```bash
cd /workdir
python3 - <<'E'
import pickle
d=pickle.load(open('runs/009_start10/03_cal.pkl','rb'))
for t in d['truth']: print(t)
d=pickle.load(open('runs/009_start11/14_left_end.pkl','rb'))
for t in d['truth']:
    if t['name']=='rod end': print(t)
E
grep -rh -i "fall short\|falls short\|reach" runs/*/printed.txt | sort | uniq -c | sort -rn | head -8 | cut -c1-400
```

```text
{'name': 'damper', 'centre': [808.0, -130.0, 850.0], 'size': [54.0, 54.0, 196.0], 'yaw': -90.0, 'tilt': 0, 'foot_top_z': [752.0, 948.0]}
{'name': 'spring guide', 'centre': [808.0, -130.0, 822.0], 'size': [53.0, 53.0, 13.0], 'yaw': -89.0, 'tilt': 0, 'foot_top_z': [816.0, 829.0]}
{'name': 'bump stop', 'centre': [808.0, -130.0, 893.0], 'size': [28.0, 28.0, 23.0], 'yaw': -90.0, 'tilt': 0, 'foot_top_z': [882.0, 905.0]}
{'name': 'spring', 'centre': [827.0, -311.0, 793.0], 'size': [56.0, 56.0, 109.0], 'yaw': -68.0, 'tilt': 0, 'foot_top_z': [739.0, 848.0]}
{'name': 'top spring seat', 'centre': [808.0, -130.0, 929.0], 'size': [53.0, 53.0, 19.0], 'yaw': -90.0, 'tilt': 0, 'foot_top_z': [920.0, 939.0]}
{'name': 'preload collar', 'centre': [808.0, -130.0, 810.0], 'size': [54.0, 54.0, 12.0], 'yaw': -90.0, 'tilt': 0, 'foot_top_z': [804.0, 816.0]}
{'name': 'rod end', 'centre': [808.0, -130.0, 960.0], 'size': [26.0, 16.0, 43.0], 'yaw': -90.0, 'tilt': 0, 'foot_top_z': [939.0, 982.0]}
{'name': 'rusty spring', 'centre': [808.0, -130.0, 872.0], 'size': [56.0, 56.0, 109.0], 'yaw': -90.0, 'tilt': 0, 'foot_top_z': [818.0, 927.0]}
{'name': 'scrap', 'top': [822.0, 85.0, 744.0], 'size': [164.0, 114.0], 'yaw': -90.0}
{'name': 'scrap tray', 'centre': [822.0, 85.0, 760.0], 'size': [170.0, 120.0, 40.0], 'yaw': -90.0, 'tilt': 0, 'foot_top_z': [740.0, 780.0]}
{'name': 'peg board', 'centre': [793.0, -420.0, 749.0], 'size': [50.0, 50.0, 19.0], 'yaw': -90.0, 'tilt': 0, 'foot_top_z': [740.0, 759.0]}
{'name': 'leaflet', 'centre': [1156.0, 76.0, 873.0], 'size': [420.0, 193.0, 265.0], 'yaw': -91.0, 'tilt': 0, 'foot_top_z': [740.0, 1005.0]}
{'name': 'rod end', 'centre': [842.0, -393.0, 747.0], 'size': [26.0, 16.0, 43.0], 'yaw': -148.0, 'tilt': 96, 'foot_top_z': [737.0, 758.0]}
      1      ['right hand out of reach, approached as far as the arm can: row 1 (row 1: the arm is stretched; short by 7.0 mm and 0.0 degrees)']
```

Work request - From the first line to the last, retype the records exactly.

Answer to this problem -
```bash
cd /workdir
python3 - <<'E'
import pickle
d=pickle.load(open('runs/009_start10/03_cal.pkl','rb'))
for t in d['truth']: print(t)
d=pickle.load(open('runs/009_start11/14_left_end.pkl','rb'))
for t in d['truth']:
    if t['name']=='rod end': print(t)
E
grep -rh -i "fall short\|falls short\|reach" runs/*/printed.txt | sort | uniq -c | sort -rn | head -8 | cut -c1-400
```

```text
{'name': 'damper', 'centre': [808.0, -130.0, 850.0], 'size': [54.0, 54.0, 196.0], 'yaw': -90.0, 'tilt': 0, 'foot_top_z': [752.0, 948.0]}
{'name': 'spring guide', 'centre': [808.0, -130.0, 822.0], 'size': [53.0, 53.0, 13.0], 'yaw': -89.0, 'tilt': 0, 'foot_top_z': [816.0, 829.0]}
{'name': 'bump stop', 'centre': [808.0, -130.0, 893.0], 'size': [28.0, 28.0, 23.0], 'yaw': -90.0, 'tilt': 0, 'foot_top_z': [882.0, 905.0]}
{'name': 'spring', 'centre': [827.0, -311.0, 793.0], 'size': [56.0, 56.0, 109.0], 'yaw': -68.0, 'tilt': 0, 'foot_top_z': [739.0, 848.0]}
{'name': 'top spring seat', 'centre': [808.0, -130.0, 929.0], 'size': [53.0, 53.0, 19.0], 'yaw': -90.0, 'tilt': 0, 'foot_top_z': [920.0, 939.0]}
{'name': 'preload collar', 'centre': [808.0, -130.0, 810.0], 'size': [54.0, 54.0, 12.0], 'yaw': -90.0, 'tilt': 0, 'foot_top_z': [804.0, 816.0]}
{'name': 'rod end', 'centre': [808.0, -130.0, 960.0], 'size': [26.0, 16.0, 43.0], 'yaw': -90.0, 'tilt': 0, 'foot_top_z': [939.0, 982.0]}
{'name': 'rusty spring', 'centre': [808.0, -130.0, 872.0], 'size': [56.0, 56.0, 109.0], 'yaw': -90.0, 'tilt': 0, 'foot_top_z': [818.0, 927.0]}
{'name': 'scrap', 'top': [822.0, 85.0, 744.0], 'size': [164.0, 114.0], 'yaw': -90.0}
{'name': 'scrap tray', 'centre': [822.0, 85.0, 760.0], 'size': [170.0, 120.0, 40.0], 'yaw': -90.0, 'tilt': 0, 'foot_top_z': [740.0, 780.0]}
{'name': 'peg board', 'centre': [793.0, -420.0, 749.0], 'size': [50.0, 50.0, 19.0], 'yaw': -90.0, 'tilt': 0, 'foot_top_z': [740.0, 759.0]}
{'name': 'leaflet', 'centre': [1156.0, 76.0, 873.0], 'size': [420.0, 193.0, 265.0], 'yaw': -91.0, 'tilt': 0, 'foot_top_z': [740.0, 1005.0]}
{'name': 'rod end', 'centre': [842.0, -393.0, 747.0], 'size': [26.0, 16.0, 43.0], 'yaw': -148.0, 'tilt': 96, 'foot_top_z': [737.0, 758.0]}
      1      ['right hand out of reach, approached as far as the arm can: row 1 (row 1: the arm is stretched; short by 7.0 mm and 0.0 degrees)']
```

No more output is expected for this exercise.